Computational design is a process that involves the use of computer algorithms and digital tools to create and optimize designs. It’s a field where technology and creativity merge, allowing us to analyze and refine designs under practical conditions. By using computer algorithms and digital tools, this field lets us push the boundaries of design like never before. As you get acquainted with computational design, you’ll come across a variety of intriguing concepts and terms. In this post, I’ll introduce you to some of the common terms, key ideas and show you how they influence the design process.

I’ll also give you a glimpse into my first studio experience centered on computational design. You’ll see firsthand how this approach works and what I’m discovering along the way. I’m eager to share my journey and insights with you—let’s explore this fascinating world of design together.

Exploring the Approaches in Computational Design –

Computational design is a broad field, covering various approaches like parametric design, generative design, and form-finding. These terms might seem distinct, but they’re all connected by the process used to generate the design. For instance, parametric design is governed by changing parameters—whether it’s load, dimensions, or physical properties. These parameters act as constraints that shape the design, guiding the creation process. On the other hand, generative designs often emerge from a combination of parameters and algorithms.

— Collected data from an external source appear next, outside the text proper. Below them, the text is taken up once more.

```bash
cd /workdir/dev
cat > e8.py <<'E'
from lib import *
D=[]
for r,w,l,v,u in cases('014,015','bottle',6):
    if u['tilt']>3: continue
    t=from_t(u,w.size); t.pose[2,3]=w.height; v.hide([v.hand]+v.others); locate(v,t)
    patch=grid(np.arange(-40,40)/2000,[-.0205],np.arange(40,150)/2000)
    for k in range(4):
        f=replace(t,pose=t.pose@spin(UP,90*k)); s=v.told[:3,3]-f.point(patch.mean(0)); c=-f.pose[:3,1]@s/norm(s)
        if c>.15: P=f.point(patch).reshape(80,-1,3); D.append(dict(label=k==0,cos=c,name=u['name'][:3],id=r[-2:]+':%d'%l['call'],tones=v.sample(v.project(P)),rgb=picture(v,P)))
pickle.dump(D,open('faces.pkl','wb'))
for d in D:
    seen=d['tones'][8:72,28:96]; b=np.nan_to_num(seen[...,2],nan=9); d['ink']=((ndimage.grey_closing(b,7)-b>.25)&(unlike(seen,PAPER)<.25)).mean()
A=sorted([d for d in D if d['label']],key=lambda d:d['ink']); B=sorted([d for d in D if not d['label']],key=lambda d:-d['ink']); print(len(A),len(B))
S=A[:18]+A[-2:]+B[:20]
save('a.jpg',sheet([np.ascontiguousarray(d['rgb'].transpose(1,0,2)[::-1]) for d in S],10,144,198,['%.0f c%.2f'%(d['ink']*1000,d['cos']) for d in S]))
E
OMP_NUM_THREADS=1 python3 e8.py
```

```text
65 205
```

As computational design has evolved, so has the need for innovative production systems that can keep up with these new design processes. Traditional practices often fall short when dealing with the complex forms and joineries we now create. This has led to the integration of robotics and automation into the field, making production systems more adaptable. Digital fabrication, for example, is a process that’s grown from this evolution. Technologies like 3D printing and CNC milling are now common, and we’re even experimenting with materials like clay and glass in 3D printing.

With these advancements, there’s also a growing awareness of the environmental impact of the building industry, leading to a search for new sustainable materials.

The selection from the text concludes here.